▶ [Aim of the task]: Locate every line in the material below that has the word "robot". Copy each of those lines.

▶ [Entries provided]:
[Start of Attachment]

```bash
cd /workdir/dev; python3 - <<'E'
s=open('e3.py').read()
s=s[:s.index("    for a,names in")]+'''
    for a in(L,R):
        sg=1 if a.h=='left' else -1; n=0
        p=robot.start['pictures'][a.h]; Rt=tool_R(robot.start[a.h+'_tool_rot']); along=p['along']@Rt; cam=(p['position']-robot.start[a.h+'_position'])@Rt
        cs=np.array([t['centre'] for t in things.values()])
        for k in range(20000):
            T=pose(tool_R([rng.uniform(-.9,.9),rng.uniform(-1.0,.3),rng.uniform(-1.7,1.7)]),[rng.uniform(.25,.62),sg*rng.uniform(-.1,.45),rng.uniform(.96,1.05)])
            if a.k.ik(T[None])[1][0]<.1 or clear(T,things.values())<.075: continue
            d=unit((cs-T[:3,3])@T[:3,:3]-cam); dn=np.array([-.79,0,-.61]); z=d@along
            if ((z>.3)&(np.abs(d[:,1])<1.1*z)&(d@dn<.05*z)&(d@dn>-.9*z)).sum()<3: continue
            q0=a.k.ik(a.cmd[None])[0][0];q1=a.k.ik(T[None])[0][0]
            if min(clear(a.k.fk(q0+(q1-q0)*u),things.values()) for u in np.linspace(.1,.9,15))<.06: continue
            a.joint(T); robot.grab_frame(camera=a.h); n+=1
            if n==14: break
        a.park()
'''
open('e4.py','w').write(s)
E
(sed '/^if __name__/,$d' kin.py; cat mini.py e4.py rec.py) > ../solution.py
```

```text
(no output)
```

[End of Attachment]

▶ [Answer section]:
        p=robot.start['pictures'][a.h]; Rt=tool_R(robot.start[a.h+'_tool_rot']); along=p['along']@Rt; cam=(p['position']-robot.start[a.h+'_position'])@Rt
            a.joint(T); robot.grab_frame(camera=a.h); n+=1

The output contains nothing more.